Compound delivers real insight into real estate investing. This week, we took a closer look at recent events impacting real estate in New York City and a new investment trend.
Taxes, taxes, taxes.
The past few weeks have brought clarity around new tax policies that stand to dramatically impact Manhattan real estate prices.
- Congestion pricing gains support and momentum.
Congestion Pricing Is Bad News for Parking Garages in New York. (WSJ)
“Starting in 2021, commuters entering Manhattan below 60th Street could be charged a fee somewhere around $11.52, according to estimates. That measure is likely to accelerate the disappearance of parking garages from Midtown and downtown, real estate owners and brokers say.”
- The new mansion tax kicks in this July.
NYC Brokers Relieved as Mansion Tax Replaces a Pied-a-Terre Levy. (Bloomberg)
“The mansion tax has the benefit of being simple. New York buyers already pay a flat 1 percent tax on home purchases of $1 million or more. Now, there would be a scale of graduated levies that would start at 1 percent. The rate would increase at $2 million and continue to rise until it reaches a top of 4.15 percent on any amount over $25 million.”
- The IRS offered more clarity around opportunity zone taxation.
Rules of the opportunity zone road road pave way for investors. (Crain’s New York)
“Clarifications to a Trump administration initiative that offers shelter from capital gains taxes in exchange for investment in designated geographic areas has energized a growing list of city investors seeking to take advantage of the program.”
But it’s not all bad news, because New York is really starting to bring home the bacon from the tech industry.
Netflix plans $100 million expansion in Manhattan, Brooklyn. (Crain’s New York)
“Netflix will invest up to $100 million to expand its presence in the city with a new production hub in Brooklyn and corporate office in Manhattan.”
Uber looking for large Manhattan office ahead of planned $100B IPO. (TheRealDeal)
“Ride-hailing startup Uber is looking for a big new office in Manhattan ahead of its anticipated $100 billion initial public offering next month.”
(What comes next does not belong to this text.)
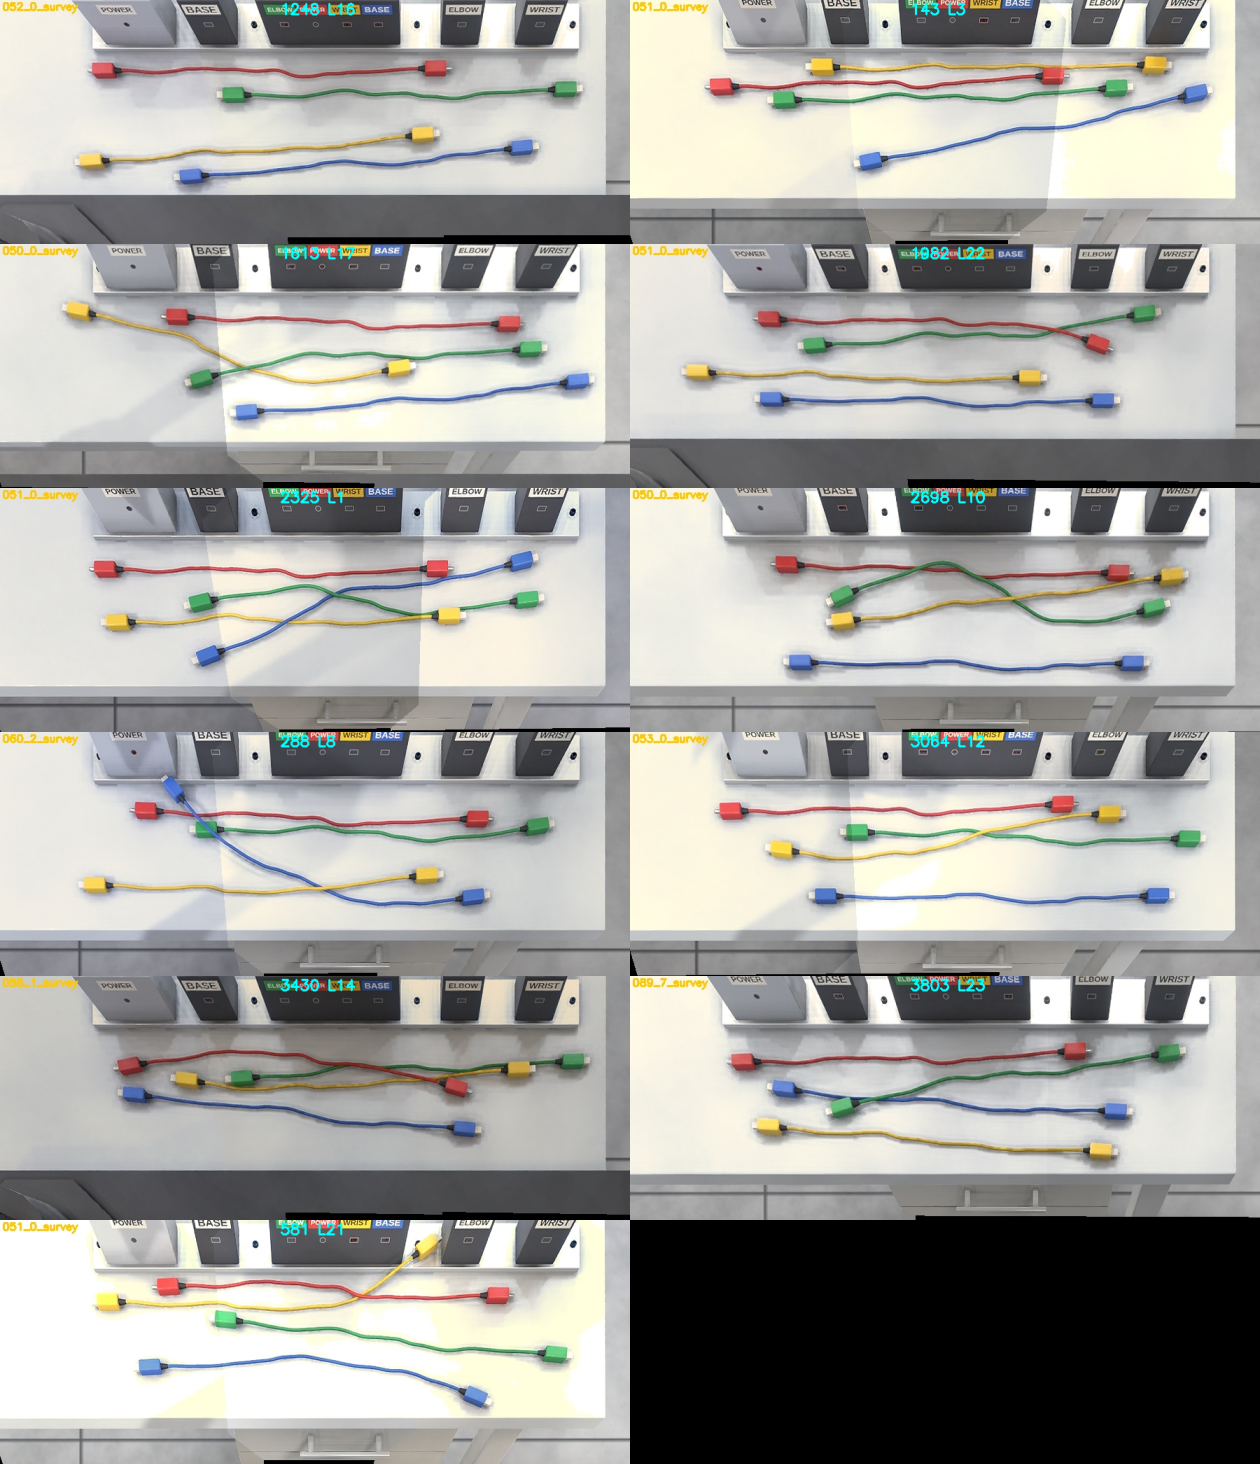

And, as we always say, “imitation is the sincerest form of flattery.” (Are we imitating them or are they imitating us?)
We’ve been describing our targeted fund returns as “beta plus” for awhile, and Goldman is targeting the same.
Goldman Sachs ETF chief breaks down new investment trend. (CNBC)
“A concept called smart beta, which blends passive and active investing strategies to build portfolios based on non-traditional metrics. At Goldman, the strategy is branded as ActiveBeta and revolves around four factors: value, quality, momentum and low volatility.”